But Sergeant was already getting a pry bar from the Puppy's exterior tool rack. After a few minutes: "There's a little give, but I think the door isn't hinged. I think it slides."

Ender laughed. "Come on, you two. Think like a Formic! You're trying to open the door as if it were designed for a human to pass through. Formic tunnels are low and wide."

Sergeant muttered a few unpleasant words and then began to rerig the Puppy to pull the door in the direction the Formics would have thought of as down.

It was slow, pulling against the drag of interior machinery, but it slid open. There was an airlock, and an inner door. Sergeant closed the outer door, and opened the inner one.

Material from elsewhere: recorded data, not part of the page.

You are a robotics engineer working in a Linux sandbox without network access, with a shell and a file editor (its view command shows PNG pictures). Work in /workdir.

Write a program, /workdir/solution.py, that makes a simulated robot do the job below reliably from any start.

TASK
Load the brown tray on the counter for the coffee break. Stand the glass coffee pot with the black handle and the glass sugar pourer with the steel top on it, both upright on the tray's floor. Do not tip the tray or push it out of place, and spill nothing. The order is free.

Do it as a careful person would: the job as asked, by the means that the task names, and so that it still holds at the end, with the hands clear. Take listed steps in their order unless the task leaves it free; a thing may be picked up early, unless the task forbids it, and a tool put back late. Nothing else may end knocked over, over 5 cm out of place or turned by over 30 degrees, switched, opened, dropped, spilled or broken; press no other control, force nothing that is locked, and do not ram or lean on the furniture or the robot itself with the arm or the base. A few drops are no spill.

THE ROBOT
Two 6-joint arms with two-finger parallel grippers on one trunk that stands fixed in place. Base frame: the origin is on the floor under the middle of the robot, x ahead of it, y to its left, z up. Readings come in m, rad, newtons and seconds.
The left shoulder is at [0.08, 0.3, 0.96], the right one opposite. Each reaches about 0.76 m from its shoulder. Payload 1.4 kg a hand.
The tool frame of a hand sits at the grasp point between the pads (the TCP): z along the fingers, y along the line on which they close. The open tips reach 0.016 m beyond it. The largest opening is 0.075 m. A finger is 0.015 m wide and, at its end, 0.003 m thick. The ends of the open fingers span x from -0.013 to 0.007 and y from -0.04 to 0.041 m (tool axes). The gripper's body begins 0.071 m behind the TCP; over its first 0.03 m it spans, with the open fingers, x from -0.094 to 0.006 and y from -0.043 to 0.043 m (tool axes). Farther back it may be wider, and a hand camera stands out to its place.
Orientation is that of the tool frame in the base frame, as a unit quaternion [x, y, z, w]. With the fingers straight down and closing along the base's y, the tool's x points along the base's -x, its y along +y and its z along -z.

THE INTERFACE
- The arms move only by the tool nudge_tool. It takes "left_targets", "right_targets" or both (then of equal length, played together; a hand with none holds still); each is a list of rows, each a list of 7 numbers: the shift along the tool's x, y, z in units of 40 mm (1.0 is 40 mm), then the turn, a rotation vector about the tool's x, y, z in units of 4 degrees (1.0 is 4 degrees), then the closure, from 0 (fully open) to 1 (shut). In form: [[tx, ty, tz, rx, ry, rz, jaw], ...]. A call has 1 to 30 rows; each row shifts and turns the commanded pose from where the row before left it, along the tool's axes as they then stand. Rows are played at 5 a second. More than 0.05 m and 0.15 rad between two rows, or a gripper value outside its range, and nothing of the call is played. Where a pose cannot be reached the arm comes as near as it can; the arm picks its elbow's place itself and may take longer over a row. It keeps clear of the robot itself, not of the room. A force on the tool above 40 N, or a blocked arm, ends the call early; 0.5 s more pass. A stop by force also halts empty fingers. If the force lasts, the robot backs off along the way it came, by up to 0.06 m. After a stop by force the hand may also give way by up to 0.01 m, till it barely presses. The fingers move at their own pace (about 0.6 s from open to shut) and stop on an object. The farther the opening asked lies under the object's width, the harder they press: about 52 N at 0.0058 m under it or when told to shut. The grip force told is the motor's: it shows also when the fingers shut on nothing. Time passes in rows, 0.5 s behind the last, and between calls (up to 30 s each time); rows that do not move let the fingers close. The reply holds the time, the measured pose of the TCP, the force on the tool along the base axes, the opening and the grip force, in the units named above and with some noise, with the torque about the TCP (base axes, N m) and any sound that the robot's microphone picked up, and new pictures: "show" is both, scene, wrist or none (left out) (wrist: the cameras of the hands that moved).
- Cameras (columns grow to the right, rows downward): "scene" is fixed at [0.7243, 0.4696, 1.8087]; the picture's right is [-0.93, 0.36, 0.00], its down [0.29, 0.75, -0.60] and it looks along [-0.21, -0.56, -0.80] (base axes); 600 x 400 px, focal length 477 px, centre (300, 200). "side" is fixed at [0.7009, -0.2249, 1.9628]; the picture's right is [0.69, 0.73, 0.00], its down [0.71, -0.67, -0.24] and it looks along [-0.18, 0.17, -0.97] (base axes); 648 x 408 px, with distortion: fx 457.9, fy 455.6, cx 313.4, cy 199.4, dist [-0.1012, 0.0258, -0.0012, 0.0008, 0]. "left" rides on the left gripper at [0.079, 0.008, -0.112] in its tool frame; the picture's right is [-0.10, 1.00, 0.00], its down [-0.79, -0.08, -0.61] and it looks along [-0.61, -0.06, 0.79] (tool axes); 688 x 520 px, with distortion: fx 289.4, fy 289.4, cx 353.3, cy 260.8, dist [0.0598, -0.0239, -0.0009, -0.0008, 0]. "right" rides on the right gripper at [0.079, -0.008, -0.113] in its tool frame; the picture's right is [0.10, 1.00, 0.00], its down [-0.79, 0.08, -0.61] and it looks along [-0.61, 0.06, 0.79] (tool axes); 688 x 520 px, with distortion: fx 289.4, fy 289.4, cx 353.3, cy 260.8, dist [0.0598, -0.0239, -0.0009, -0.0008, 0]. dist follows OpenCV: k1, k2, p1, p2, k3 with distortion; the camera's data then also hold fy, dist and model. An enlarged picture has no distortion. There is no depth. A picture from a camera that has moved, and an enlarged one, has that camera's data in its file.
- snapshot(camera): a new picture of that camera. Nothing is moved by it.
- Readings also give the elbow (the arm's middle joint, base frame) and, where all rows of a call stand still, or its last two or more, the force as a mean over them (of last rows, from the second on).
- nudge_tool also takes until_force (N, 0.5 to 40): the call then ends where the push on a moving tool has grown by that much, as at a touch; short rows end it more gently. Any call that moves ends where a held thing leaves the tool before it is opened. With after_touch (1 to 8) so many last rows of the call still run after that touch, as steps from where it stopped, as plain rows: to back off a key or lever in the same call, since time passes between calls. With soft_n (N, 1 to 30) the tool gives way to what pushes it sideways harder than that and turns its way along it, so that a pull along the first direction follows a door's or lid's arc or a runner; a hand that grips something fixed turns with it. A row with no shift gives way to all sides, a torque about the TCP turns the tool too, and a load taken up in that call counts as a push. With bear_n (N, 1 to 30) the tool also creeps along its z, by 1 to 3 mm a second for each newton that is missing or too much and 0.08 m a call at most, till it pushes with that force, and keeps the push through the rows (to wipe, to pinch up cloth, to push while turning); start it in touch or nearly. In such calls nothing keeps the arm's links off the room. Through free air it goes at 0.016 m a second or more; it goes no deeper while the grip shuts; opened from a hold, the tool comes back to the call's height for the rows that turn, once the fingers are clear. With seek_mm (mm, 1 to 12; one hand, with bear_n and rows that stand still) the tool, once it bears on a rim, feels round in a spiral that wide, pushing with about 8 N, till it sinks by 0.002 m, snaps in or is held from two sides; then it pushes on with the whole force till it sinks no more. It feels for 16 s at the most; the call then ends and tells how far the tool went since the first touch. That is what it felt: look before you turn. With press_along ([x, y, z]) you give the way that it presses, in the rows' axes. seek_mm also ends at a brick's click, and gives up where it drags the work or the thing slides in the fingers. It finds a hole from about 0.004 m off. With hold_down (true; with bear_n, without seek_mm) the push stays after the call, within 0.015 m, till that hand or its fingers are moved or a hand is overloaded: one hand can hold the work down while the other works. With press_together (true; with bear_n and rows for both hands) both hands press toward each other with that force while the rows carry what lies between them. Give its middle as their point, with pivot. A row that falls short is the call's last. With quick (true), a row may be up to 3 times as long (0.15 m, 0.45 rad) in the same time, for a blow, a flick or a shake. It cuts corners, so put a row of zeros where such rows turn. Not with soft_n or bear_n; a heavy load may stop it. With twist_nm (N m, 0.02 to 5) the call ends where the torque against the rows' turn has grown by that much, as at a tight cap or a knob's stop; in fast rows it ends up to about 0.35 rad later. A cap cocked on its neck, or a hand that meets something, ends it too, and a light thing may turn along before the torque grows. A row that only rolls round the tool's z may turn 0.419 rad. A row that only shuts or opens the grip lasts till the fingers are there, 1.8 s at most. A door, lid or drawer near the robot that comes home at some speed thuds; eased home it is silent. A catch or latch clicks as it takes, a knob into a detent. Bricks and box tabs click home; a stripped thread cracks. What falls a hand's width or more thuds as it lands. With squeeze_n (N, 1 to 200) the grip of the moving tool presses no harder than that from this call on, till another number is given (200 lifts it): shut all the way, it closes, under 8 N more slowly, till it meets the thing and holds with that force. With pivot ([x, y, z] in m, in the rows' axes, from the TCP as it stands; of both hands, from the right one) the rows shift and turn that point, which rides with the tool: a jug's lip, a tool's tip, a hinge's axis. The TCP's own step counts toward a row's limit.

The visual from Sergeant's helmet showed almost nothing, even when Carlotta enlarged it to fill the holospace.

"Switch on a light," said Ender.

"Light forward," said Sergeant, sounding annoyed. Didn't he like Ender making obvious suggestions? Poor boy.

The visual now showed a low tunnel, with tunnels branching off in a couple of directions.

"Nobody there to greet you," said Carlotta. "They're all dead."

"Or they laid a trap," said Ender. "Go on in and see."

Sergeant reacted to Ender's taunt by blanking the display.

"Hey!" protested Carlotta.

"I warned you, Ender," said the Giant.

"Why punish
me
?" demanded Carlotta.

"Come on," said Ender. "They're dead, there's no danger."

"Wrong," said the Giant.

 

The display came back on. It was obvious that Sergeant had indeed slid into the low tunnel. It was tall enough that Sergeant was probably sitting up.

"There was motion a moment ago," said the Giant. "While you were wasting my time with your immature behavior."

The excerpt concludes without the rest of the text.